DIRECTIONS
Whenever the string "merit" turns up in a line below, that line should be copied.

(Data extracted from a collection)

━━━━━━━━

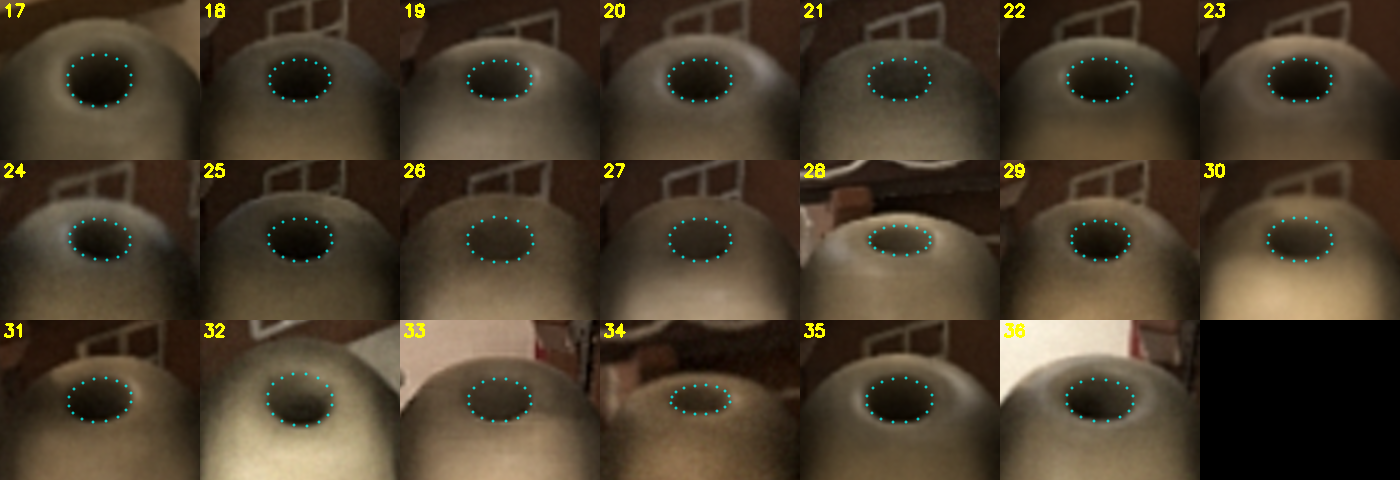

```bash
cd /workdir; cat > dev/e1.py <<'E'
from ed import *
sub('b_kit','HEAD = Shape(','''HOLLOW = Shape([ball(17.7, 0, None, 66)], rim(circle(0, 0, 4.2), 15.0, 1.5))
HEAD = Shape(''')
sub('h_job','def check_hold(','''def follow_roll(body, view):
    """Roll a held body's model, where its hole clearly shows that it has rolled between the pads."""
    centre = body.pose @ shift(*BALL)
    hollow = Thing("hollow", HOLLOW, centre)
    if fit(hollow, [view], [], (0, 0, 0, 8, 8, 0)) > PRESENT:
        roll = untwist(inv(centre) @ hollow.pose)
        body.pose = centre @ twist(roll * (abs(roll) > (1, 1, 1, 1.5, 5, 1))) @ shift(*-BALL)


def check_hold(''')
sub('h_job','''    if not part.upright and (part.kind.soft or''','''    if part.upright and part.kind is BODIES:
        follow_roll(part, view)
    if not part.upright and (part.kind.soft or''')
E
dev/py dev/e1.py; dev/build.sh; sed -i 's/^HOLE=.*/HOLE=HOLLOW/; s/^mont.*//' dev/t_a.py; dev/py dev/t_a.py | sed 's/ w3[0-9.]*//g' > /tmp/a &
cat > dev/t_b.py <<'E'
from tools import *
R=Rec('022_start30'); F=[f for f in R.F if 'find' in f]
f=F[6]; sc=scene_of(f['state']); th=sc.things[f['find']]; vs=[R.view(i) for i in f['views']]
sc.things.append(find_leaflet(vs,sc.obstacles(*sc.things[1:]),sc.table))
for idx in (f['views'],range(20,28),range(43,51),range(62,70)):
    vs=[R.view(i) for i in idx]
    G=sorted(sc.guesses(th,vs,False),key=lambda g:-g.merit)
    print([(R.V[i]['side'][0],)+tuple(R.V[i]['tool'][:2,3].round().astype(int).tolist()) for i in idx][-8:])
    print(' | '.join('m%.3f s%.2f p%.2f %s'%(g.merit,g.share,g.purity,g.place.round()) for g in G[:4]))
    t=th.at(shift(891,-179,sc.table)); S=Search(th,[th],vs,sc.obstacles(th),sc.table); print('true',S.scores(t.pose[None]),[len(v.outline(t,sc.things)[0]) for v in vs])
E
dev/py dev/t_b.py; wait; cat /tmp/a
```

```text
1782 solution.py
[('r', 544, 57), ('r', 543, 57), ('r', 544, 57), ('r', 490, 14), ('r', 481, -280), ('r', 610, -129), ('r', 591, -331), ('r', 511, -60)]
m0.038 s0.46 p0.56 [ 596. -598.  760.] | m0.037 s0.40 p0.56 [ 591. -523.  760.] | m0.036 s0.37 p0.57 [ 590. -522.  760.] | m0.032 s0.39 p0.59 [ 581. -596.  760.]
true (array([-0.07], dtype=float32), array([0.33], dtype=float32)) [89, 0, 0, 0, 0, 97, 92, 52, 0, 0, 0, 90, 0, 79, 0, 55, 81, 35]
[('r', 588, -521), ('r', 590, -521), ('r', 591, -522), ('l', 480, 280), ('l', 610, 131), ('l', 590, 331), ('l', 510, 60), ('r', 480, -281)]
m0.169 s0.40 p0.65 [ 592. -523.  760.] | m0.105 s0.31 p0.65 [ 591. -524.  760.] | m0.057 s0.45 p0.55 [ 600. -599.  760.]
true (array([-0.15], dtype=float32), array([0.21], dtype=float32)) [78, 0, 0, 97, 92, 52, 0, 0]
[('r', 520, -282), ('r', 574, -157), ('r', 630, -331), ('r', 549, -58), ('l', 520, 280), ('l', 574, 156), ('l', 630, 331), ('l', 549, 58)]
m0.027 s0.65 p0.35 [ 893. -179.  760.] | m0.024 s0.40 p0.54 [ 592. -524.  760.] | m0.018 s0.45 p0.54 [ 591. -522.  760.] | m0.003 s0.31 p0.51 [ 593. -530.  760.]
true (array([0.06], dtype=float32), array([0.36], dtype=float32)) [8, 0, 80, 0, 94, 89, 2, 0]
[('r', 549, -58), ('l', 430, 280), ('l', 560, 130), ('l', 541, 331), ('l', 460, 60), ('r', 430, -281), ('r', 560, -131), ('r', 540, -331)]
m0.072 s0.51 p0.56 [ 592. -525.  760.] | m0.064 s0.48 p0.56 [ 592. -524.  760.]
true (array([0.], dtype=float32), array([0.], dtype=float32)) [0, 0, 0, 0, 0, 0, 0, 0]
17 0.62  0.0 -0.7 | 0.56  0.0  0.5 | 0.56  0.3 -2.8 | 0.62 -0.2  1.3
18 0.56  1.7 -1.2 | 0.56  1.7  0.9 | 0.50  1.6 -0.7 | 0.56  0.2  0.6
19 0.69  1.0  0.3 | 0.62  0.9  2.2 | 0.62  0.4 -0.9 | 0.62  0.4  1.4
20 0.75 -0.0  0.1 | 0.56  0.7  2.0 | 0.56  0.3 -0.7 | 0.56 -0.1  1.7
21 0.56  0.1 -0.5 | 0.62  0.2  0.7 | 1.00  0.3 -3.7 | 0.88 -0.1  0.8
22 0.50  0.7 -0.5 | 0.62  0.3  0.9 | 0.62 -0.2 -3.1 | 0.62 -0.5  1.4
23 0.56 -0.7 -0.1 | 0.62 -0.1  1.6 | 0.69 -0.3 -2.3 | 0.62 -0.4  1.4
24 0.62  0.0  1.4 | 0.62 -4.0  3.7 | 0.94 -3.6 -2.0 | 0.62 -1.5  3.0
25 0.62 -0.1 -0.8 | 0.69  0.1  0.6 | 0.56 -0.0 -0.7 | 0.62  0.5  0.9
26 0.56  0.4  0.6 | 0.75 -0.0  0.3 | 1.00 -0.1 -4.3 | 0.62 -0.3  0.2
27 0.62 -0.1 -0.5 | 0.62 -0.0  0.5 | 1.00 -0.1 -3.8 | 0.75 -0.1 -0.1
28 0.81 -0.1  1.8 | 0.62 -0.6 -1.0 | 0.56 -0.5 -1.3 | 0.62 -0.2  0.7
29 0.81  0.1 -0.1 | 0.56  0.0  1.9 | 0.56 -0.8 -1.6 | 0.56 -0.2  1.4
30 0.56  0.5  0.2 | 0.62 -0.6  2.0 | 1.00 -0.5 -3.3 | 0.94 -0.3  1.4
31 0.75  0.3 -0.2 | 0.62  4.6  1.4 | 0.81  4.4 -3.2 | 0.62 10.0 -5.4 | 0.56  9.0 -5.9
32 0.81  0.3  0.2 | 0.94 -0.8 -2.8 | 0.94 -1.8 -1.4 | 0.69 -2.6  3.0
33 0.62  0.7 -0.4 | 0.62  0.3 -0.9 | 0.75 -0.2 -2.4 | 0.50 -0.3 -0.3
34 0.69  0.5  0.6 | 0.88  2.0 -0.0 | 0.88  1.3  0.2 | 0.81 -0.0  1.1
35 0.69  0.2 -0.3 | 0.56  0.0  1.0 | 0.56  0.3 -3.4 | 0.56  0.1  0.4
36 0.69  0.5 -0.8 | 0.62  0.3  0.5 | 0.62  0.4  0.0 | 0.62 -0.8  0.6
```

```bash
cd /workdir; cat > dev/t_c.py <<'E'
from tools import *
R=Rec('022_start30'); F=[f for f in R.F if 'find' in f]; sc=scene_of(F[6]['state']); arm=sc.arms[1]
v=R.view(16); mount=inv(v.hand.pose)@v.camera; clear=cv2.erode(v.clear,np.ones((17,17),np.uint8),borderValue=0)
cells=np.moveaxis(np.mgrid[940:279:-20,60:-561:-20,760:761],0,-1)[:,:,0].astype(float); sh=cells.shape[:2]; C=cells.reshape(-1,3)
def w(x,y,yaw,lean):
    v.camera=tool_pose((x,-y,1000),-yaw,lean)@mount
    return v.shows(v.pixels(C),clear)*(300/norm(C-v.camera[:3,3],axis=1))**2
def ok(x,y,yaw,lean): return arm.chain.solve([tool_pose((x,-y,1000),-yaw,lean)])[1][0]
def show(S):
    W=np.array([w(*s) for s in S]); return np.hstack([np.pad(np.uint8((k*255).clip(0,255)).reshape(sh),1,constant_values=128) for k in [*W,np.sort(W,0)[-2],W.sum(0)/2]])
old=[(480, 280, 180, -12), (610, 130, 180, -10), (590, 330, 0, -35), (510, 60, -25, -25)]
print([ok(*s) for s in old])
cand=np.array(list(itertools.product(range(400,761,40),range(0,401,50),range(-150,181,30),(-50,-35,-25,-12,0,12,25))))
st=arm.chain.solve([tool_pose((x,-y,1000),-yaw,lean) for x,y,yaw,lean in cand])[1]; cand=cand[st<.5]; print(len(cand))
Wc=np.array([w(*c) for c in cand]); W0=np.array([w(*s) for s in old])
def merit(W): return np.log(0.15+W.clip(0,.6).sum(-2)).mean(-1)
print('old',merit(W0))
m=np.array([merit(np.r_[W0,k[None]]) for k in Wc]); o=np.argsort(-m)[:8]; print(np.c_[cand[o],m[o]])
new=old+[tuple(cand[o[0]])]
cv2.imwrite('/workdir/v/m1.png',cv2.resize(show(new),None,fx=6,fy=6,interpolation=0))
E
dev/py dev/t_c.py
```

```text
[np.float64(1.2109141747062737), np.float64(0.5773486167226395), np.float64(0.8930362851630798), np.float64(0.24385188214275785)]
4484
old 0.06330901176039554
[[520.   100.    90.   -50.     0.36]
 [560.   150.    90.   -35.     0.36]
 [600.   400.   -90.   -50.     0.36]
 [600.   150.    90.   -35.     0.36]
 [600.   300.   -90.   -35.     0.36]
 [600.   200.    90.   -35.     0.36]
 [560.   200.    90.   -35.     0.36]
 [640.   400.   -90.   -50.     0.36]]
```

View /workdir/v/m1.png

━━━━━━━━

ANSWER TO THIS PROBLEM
    G=sorted(sc.guesses(th,vs,False),key=lambda g:-g.merit)
    print(' | '.join('m%.3f s%.2f p%.2f %s'%(g.merit,g.share,g.purity,g.place.round()) for g in G[:4]))
def merit(W): return np.log(0.15+W.clip(0,.6).sum(-2)).mean(-1)
print('old',merit(W0))
m=np.array([merit(np.r_[W0,k[None]]) for k in Wc]); o=np.argsort(-m)[:8]; print(np.c_[cand[o],m[o]])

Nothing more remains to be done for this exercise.